Salutation

Flavian was not an especially good writer to begin with and he was completely blocked when it came time to respond to Astrid by writing on the exquisite card he’d selected at the Paper Heron.

Clearly the time had come. But his brain was like a stone. He didn’t even like the sound of “Dear Astrid.” It sounded too presumptuous. Yet, if he dropped the “dear” part of the salutation, this would be conspicuous by its absence and, thus, he would risking offending her without at all intending to offend her. It was hopeless. So he tried to move past it. He would try to begin with the body of the message and leave the salutation for later, for a consult with Chellis.

He was not ready to actually touch the card. What was at hand was a brand new legal-sized, yellow pad which gave him the sense that he had elbow room to sketch out his message, whatever that was going to be.

The problem with the whole exercise is that it was far too direct. As a presence, Flavian much preferred to arrive in somebody’s luggage and angle his interjections in the same way that he was trying to bounce the crumpled up sheets of yellow paper off at least two walls on their way to the trash can by the door. That’s not something you can do in a greeting card. It’s one on one basketball. You and the paper.

The paper was winning.

“Do I have write this thing for you?” Chellis called to him from outside the room.

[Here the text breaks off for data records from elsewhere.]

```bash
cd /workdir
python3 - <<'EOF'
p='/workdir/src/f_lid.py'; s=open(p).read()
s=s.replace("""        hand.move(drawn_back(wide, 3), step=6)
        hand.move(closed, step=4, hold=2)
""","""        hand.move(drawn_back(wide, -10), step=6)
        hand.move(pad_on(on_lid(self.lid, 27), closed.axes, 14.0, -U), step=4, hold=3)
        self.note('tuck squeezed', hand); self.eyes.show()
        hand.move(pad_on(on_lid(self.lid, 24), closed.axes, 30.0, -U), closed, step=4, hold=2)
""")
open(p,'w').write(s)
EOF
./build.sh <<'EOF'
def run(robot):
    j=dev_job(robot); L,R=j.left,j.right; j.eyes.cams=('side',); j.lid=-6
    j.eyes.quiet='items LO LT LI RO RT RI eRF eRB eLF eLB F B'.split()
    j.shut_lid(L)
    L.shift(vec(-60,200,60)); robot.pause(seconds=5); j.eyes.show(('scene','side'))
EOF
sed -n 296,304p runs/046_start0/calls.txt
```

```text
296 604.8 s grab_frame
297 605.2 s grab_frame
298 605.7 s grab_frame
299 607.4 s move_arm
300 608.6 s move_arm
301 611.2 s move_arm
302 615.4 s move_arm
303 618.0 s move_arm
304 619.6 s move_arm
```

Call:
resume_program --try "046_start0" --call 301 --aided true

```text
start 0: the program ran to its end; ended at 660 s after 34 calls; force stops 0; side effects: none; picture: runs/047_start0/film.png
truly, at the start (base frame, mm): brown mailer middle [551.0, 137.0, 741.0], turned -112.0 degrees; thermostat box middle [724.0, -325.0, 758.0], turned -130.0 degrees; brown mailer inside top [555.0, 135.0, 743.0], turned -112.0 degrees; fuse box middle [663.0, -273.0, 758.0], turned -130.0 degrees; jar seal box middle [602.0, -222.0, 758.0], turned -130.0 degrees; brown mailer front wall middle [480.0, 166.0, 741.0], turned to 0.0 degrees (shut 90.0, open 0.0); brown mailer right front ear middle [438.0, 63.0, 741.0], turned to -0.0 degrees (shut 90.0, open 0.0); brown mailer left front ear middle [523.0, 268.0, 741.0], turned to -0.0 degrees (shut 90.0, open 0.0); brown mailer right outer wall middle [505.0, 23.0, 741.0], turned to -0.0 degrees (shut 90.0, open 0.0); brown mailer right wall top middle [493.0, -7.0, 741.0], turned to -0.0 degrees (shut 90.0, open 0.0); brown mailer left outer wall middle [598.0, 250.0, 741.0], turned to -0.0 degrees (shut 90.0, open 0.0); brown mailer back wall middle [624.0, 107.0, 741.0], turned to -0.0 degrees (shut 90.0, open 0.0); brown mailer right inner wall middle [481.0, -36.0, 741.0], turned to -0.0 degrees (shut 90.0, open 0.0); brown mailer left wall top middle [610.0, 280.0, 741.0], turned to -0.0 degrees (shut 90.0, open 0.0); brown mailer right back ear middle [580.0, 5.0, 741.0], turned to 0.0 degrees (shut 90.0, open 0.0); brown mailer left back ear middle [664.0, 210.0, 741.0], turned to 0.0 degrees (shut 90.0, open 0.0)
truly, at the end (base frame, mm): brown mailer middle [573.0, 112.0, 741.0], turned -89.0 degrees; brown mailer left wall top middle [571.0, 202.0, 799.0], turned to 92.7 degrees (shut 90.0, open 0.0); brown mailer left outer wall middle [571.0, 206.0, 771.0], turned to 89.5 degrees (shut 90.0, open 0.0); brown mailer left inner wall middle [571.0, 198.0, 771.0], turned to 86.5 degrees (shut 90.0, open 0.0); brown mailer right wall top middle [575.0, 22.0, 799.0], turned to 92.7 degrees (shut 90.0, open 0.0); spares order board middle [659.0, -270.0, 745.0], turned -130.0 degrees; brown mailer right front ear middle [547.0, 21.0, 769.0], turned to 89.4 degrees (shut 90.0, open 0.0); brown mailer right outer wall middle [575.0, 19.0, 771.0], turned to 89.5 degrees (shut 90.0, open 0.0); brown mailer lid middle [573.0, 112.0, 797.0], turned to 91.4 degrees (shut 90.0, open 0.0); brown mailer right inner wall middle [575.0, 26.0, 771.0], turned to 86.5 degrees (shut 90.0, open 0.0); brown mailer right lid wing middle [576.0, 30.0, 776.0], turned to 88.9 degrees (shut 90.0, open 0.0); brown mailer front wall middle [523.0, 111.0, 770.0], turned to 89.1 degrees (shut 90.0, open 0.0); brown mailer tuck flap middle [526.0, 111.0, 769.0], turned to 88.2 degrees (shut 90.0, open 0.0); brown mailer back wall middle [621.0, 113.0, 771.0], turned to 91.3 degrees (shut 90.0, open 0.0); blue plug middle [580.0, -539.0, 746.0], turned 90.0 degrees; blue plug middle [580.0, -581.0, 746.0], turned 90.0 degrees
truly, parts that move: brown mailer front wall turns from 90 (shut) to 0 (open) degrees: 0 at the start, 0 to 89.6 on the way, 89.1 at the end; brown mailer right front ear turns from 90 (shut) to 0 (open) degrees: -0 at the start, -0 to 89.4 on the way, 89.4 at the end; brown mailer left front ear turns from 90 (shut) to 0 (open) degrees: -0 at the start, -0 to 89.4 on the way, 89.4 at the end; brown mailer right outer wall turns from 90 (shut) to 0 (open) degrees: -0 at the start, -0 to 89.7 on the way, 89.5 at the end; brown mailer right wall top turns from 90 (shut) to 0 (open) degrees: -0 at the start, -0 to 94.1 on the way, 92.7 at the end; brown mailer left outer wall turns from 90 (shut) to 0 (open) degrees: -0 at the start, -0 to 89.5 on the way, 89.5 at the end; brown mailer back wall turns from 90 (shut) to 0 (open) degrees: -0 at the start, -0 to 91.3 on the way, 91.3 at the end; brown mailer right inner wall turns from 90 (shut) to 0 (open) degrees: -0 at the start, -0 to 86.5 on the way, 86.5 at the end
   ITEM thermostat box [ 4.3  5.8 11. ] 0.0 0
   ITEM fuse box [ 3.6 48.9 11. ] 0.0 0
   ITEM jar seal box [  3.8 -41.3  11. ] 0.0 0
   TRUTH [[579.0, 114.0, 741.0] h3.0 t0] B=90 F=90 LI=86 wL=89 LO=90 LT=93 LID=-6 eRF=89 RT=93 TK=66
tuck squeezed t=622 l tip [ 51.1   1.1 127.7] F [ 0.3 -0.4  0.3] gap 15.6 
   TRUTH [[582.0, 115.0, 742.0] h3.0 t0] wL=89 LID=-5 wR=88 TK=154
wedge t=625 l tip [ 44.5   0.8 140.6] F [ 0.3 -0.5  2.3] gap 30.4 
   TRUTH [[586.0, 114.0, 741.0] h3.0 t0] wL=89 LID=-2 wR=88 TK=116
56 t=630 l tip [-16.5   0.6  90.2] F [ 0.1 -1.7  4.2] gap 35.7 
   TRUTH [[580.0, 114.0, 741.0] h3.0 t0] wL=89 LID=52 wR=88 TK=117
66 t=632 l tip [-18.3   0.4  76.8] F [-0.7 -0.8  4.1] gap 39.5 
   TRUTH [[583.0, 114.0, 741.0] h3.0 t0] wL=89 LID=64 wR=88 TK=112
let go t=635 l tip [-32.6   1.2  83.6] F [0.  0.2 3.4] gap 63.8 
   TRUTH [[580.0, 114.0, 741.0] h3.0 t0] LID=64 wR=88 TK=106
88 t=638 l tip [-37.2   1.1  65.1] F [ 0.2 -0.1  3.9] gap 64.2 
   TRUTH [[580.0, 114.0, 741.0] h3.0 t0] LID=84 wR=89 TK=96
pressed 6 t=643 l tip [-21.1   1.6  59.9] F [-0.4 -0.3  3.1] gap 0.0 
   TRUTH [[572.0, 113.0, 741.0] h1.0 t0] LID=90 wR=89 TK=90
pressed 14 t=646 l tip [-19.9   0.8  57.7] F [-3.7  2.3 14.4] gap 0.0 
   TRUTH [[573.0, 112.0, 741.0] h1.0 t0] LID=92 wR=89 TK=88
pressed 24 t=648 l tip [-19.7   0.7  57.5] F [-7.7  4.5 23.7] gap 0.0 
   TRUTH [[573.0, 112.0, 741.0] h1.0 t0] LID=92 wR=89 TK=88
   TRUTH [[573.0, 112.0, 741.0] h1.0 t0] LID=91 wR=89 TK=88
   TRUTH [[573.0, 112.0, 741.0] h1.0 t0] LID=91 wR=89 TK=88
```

“Could you?” he yelled back.

“No. You’ve got to write it yourself,” she hollered back. “It’ll be good for you.”

Finally, after an hour and 23 minutes he thought he had something he could write on the card.

“I appreciate your kind consideration of me and your touching card. Perhaps we can share the cowboy hat. I often think of your smile when it rains.”

It was three sentences. And it had all but exhausted him.

Gardner blinked several times and laughed when Chellis read it to him.

“Could be worse,” she said. “Sometimes less is more. Maybe this is one of those times.”